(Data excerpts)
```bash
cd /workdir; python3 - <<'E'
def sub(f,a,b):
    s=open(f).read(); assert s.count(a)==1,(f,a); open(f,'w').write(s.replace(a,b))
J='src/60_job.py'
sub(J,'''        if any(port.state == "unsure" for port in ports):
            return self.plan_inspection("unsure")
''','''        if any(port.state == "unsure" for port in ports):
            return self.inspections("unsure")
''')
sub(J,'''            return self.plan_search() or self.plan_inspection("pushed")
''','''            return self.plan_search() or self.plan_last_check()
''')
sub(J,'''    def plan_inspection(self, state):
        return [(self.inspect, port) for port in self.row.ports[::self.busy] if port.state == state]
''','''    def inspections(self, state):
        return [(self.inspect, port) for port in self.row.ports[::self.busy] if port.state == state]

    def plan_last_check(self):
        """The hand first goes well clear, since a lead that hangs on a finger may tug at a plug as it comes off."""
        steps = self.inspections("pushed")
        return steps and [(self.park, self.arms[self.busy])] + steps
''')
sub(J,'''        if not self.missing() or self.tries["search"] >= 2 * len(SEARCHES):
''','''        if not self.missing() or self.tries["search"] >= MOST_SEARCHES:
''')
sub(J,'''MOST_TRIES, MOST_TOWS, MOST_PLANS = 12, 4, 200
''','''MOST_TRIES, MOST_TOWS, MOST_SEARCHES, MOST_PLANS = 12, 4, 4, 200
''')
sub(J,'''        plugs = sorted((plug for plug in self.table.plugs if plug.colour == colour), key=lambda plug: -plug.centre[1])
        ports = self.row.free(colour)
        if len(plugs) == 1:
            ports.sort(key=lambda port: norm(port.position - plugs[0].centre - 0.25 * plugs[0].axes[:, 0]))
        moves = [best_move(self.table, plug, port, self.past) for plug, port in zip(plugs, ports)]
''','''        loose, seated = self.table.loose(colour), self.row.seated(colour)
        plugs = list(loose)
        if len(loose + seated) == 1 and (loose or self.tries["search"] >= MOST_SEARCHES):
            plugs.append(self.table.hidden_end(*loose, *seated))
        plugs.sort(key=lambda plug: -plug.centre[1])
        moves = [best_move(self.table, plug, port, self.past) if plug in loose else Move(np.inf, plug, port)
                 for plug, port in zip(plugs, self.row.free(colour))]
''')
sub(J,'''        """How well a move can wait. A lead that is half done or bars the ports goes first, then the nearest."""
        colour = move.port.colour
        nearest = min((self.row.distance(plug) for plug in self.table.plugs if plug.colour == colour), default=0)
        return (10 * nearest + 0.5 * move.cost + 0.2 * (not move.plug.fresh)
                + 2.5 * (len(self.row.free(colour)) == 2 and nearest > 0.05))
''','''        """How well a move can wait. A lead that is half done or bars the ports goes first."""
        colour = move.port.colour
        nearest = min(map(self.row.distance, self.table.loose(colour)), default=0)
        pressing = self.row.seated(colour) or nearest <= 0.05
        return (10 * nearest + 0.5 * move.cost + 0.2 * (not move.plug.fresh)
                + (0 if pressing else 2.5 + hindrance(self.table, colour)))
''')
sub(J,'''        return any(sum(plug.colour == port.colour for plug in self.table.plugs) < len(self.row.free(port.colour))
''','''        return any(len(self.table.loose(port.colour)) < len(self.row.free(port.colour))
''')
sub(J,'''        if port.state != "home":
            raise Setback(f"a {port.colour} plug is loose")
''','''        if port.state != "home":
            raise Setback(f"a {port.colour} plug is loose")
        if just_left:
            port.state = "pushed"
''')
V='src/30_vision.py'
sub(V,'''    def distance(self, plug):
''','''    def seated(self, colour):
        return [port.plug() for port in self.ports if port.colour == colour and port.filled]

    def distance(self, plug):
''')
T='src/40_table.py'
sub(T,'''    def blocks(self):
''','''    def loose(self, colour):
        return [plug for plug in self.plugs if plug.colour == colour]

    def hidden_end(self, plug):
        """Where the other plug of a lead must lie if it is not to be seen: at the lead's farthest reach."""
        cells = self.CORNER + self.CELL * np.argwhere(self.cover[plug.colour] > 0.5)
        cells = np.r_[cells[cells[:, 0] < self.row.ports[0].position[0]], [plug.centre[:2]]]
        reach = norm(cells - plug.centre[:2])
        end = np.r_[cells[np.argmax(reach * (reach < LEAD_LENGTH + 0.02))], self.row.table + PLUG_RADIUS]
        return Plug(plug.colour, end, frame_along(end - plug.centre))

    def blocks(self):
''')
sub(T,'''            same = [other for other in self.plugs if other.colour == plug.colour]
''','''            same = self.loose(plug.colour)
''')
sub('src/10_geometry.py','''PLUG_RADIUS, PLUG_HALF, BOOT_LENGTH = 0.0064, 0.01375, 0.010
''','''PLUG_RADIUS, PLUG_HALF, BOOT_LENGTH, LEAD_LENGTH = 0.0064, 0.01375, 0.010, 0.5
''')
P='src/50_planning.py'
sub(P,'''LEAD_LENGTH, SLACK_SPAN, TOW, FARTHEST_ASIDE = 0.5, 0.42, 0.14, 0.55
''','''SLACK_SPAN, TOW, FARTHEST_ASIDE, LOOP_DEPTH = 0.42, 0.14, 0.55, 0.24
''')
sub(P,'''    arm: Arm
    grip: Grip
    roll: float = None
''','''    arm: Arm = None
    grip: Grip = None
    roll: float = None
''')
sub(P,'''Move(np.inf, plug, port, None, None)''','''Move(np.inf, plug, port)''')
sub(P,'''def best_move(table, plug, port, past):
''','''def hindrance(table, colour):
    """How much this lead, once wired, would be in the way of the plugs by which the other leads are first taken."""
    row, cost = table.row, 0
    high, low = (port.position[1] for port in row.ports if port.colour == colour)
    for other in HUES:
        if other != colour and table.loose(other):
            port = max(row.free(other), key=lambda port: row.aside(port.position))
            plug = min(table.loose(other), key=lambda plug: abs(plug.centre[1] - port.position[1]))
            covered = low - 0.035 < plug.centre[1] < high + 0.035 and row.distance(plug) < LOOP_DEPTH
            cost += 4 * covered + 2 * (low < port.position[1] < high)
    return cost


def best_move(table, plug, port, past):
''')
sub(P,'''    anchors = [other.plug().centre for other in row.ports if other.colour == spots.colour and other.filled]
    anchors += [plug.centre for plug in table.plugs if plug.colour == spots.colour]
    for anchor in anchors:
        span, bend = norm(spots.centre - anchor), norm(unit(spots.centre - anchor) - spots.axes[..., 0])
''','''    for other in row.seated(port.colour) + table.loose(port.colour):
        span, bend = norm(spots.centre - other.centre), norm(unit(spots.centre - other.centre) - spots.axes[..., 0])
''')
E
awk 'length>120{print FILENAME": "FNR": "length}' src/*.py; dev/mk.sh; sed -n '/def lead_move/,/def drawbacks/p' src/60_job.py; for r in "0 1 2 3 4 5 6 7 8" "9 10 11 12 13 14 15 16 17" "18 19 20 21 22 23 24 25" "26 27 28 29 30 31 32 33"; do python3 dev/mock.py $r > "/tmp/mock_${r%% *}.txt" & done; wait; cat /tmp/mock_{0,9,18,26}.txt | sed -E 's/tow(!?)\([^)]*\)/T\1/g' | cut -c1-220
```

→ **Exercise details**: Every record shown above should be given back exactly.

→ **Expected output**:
```bash
cd /workdir; python3 - <<'E'
def sub(f,a,b):
    s=open(f).read(); assert s.count(a)==1,(f,a); open(f,'w').write(s.replace(a,b))
J='src/60_job.py'
sub(J,'''        if any(port.state == "unsure" for port in ports):
            return self.plan_inspection("unsure")
''','''        if any(port.state == "unsure" for port in ports):
            return self.inspections("unsure")
''')
sub(J,'''            return self.plan_search() or self.plan_inspection("pushed")
''','''            return self.plan_search() or self.plan_last_check()
''')
sub(J,'''    def plan_inspection(self, state):
        return [(self.inspect, port) for port in self.row.ports[::self.busy] if port.state == state]
''','''    def inspections(self, state):
        return [(self.inspect, port) for port in self.row.ports[::self.busy] if port.state == state]

    def plan_last_check(self):
        """The hand first goes well clear, since a lead that hangs on a finger may tug at a plug as it comes off."""
        steps = self.inspections("pushed")
        return steps and [(self.park, self.arms[self.busy])] + steps
''')
sub(J,'''        if not self.missing() or self.tries["search"] >= 2 * len(SEARCHES):
''','''        if not self.missing() or self.tries["search"] >= MOST_SEARCHES:
''')
sub(J,'''MOST_TRIES, MOST_TOWS, MOST_PLANS = 12, 4, 200
''','''MOST_TRIES, MOST_TOWS, MOST_SEARCHES, MOST_PLANS = 12, 4, 4, 200
''')
sub(J,'''        plugs = sorted((plug for plug in self.table.plugs if plug.colour == colour), key=lambda plug: -plug.centre[1])
        ports = self.row.free(colour)
        if len(plugs) == 1:
            ports.sort(key=lambda port: norm(port.position - plugs[0].centre - 0.25 * plugs[0].axes[:, 0]))
        moves = [best_move(self.table, plug, port, self.past) for plug, port in zip(plugs, ports)]
''','''        loose, seated = self.table.loose(colour), self.row.seated(colour)
        plugs = list(loose)
        if len(loose + seated) == 1 and (loose or self.tries["search"] >= MOST_SEARCHES):
            plugs.append(self.table.hidden_end(*loose, *seated))
        plugs.sort(key=lambda plug: -plug.centre[1])
        moves = [best_move(self.table, plug, port, self.past) if plug in loose else Move(np.inf, plug, port)
                 for plug, port in zip(plugs, self.row.free(colour))]
''')
sub(J,'''        """How well a move can wait. A lead that is half done or bars the ports goes first, then the nearest."""
        colour = move.port.colour
        nearest = min((self.row.distance(plug) for plug in self.table.plugs if plug.colour == colour), default=0)
        return (10 * nearest + 0.5 * move.cost + 0.2 * (not move.plug.fresh)
                + 2.5 * (len(self.row.free(colour)) == 2 and nearest > 0.05))
''','''        """How well a move can wait. A lead that is half done or bars the ports goes first."""
        colour = move.port.colour
        nearest = min(map(self.row.distance, self.table.loose(colour)), default=0)
        pressing = self.row.seated(colour) or nearest <= 0.05
        return (10 * nearest + 0.5 * move.cost + 0.2 * (not move.plug.fresh)
                + (0 if pressing else 2.5 + hindrance(self.table, colour)))
''')
sub(J,'''        return any(sum(plug.colour == port.colour for plug in self.table.plugs) < len(self.row.free(port.colour))
''','''        return any(len(self.table.loose(port.colour)) < len(self.row.free(port.colour))
''')
sub(J,'''        if port.state != "home":
            raise Setback(f"a {port.colour} plug is loose")
''','''        if port.state != "home":
            raise Setback(f"a {port.colour} plug is loose")
        if just_left:
            port.state = "pushed"
''')
V='src/30_vision.py'
sub(V,'''    def distance(self, plug):
''','''    def seated(self, colour):
        return [port.plug() for port in self.ports if port.colour == colour and port.filled]

    def distance(self, plug):
''')
T='src/40_table.py'
sub(T,'''    def blocks(self):
''','''    def loose(self, colour):
        return [plug for plug in self.plugs if plug.colour == colour]

    def hidden_end(self, plug):
        """Where the other plug of a lead must lie if it is not to be seen: at the lead's farthest reach."""
        cells = self.CORNER + self.CELL * np.argwhere(self.cover[plug.colour] > 0.5)
        cells = np.r_[cells[cells[:, 0] < self.row.ports[0].position[0]], [plug.centre[:2]]]
        reach = norm(cells - plug.centre[:2])
        end = np.r_[cells[np.argmax(reach * (reach < LEAD_LENGTH + 0.02))], self.row.table + PLUG_RADIUS]
        return Plug(plug.colour, end, frame_along(end - plug.centre))

    def blocks(self):
''')
sub(T,'''            same = [other for other in self.plugs if other.colour == plug.colour]
''','''            same = self.loose(plug.colour)
''')
sub('src/10_geometry.py','''PLUG_RADIUS, PLUG_HALF, BOOT_LENGTH = 0.0064, 0.01375, 0.010
''','''PLUG_RADIUS, PLUG_HALF, BOOT_LENGTH, LEAD_LENGTH = 0.0064, 0.01375, 0.010, 0.5
''')
P='src/50_planning.py'
sub(P,'''LEAD_LENGTH, SLACK_SPAN, TOW, FARTHEST_ASIDE = 0.5, 0.42, 0.14, 0.55
''','''SLACK_SPAN, TOW, FARTHEST_ASIDE, LOOP_DEPTH = 0.42, 0.14, 0.55, 0.24
''')
sub(P,'''    arm: Arm
    grip: Grip
    roll: float = None
''','''    arm: Arm = None
    grip: Grip = None
    roll: float = None
''')
sub(P,'''Move(np.inf, plug, port, None, None)''','''Move(np.inf, plug, port)''')
sub(P,'''def best_move(table, plug, port, past):
''','''def hindrance(table, colour):
    """How much this lead, once wired, would be in the way of the plugs by which the other leads are first taken."""
    row, cost = table.row, 0
    high, low = (port.position[1] for port in row.ports if port.colour == colour)
    for other in HUES:
        if other != colour and table.loose(other):
            port = max(row.free(other), key=lambda port: row.aside(port.position))
            plug = min(table.loose(other), key=lambda plug: abs(plug.centre[1] - port.position[1]))
            covered = low - 0.035 < plug.centre[1] < high + 0.035 and row.distance(plug) < LOOP_DEPTH
            cost += 4 * covered + 2 * (low < port.position[1] < high)
    return cost


def best_move(table, plug, port, past):
''')
sub(P,'''    anchors = [other.plug().centre for other in row.ports if other.colour == spots.colour and other.filled]
    anchors += [plug.centre for plug in table.plugs if plug.colour == spots.colour]
    for anchor in anchors:
        span, bend = norm(spots.centre - anchor), norm(unit(spots.centre - anchor) - spots.axes[..., 0])
''','''    for other in row.seated(port.colour) + table.loose(port.colour):
        span, bend = norm(spots.centre - other.centre), norm(unit(spots.centre - other.centre) - spots.axes[..., 0])
''')
E
awk 'length>120{print FILENAME": "FNR": "length}' src/*.py; dev/mk.sh; sed -n '/def lead_move/,/def drawbacks/p' src/60_job.py; for r in "0 1 2 3 4 5 6 7 8" "9 10 11 12 13 14 15 16 17" "18 19 20 21 22 23 24 25" "26 27 28 29 30 31 32 33"; do python3 dev/mock.py $r > "/tmp/mock_${r%% *}.txt" & done; wait; cat /tmp/mock_{0,9,18,26}.txt | sed -E 's/tow(!?)\([^)]*\)/T\1/g' | cut -c1-220
```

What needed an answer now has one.